Etymology is often regarded as a branch of linguistics that explores the historical origins of words by tracing their sound changes. However, in the early modern period, etymology was a strongly presentist concept deeply connected to knowledge. Scholars searched for the supposed original meanings to uncover hidden truths, recover ancient wisdom, and reaffirm divine revelation. In many fields of knowledge, the allegedly original semantics of words served to legitimise intellectual constructs and theoretical frameworks. Etymology was a specific "Denkform" (E. R. Curtius) in which language was not just a medium of communication but a source of inherent meaning shaped by divine will or natural order. In my paper, I will analyse how John Amos Comenius, a member of Samuel Hartlibs' correspondence network, employed etymology, distinguishing its functions as a tool of thinking, a means of legitimisation, and an instrument of scholarly self-fashioning. I will explore how etymology structured his conceptual framework, reinforced the authority of his definitions and how it functioned as a demonstration of his erudition, particularly his command of Greek.

Short Biography

Mgr. Lenka Řezníková, PhD is a research fellow at the Academy of Sciences of the Czech Republic, Institute of Philosophy.
She majored in history and classical philology at the University of Prague.
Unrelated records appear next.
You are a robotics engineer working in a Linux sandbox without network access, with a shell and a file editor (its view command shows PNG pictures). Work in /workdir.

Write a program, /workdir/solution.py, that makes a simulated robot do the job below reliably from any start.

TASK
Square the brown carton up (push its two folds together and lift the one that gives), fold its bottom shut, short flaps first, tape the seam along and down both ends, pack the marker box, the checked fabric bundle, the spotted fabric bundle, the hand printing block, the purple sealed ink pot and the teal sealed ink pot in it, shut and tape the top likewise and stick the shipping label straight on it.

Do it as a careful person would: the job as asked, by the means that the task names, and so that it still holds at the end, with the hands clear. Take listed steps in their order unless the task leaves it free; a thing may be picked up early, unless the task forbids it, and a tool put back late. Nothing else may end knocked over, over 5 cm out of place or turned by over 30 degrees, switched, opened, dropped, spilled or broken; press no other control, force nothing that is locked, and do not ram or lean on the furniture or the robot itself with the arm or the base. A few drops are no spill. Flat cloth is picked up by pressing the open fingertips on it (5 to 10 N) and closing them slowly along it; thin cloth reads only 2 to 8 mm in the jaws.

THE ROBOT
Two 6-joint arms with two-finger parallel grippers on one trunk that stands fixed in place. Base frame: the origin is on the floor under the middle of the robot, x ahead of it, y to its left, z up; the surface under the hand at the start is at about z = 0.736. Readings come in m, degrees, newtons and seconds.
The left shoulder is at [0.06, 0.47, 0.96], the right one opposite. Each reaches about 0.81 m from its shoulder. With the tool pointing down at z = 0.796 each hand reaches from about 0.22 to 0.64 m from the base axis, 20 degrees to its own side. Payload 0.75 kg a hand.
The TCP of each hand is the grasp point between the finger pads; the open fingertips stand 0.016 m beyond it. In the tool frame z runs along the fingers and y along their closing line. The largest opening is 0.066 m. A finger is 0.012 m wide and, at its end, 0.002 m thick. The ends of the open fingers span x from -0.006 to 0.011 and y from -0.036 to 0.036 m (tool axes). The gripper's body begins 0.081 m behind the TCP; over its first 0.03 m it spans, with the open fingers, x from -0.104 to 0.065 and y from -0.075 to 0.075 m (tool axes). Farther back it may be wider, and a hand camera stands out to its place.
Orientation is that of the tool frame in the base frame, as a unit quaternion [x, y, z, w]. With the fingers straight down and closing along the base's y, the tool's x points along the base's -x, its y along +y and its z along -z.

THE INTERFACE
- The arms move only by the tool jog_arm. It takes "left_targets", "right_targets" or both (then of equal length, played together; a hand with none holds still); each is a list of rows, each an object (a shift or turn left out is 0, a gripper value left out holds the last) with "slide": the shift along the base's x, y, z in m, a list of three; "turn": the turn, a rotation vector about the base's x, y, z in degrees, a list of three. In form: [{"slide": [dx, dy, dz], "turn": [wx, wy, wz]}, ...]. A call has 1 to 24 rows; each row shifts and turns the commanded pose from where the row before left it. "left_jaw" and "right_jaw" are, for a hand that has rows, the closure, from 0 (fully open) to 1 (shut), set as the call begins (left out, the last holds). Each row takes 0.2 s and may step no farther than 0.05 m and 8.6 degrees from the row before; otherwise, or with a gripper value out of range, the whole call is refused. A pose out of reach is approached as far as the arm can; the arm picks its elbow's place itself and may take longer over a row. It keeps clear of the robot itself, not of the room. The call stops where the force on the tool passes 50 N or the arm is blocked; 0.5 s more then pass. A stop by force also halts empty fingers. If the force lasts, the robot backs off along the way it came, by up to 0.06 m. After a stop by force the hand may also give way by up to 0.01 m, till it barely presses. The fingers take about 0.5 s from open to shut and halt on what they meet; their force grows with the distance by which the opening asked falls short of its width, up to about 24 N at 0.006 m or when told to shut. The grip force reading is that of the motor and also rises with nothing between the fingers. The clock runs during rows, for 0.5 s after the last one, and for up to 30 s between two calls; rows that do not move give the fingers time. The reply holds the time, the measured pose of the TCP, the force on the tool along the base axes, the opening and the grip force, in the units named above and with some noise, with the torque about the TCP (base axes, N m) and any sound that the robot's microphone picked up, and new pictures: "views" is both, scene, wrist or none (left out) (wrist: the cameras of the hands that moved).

At the same facility, she completed her doctoral thesis. In her research, she focuses on early modern and pre-modern intellectual history. Operating at the intersection between history, literary history and philosophy, she is particularly interested in the history of historical thinking, early modern epistemology, and the relations between textuality and thinking. She also participates in the edition of Comenius’s writings DJAK/Opera Omnia.
She is the author of a number of articles and several books related to the above topics. Recently, she published two books on early modern epistemology: Ad majorem evidentiam: Literary Representations of the Obviousness in the Work of J. A. Comenius (Prague 2018); and Historiam videre. Testimony, Experience and Empirical Evidence in the Historiography of the Unity of Brethren 1600–1660 (Prague 2024), both in Czech.
She was a principal researcher and a research team member in various projects in the Czech Republic and Germany. Currently, she participates in the ERC CZ project The Origins of Modern Encyclopaedism (TOME): Launching Evolutionary Metaphorology, which adopts computational approaches and distant reading techniques to explore the role of cognitive metaphors in the early modern encyclopaedism, and in the project Manuscript Practices and the Textuality of Exile Communities from the Czech Lands in the 1620s and 1630s, which studies the role of manuscript practices and manuscript circulation in the establishment of Bohemian and Moravian non-Catholic communities in exile centers in Central Europe in the 1620s–1630s.
For further details and a bibliography, see https://komeniologie.flu.cas.cz/…h-d.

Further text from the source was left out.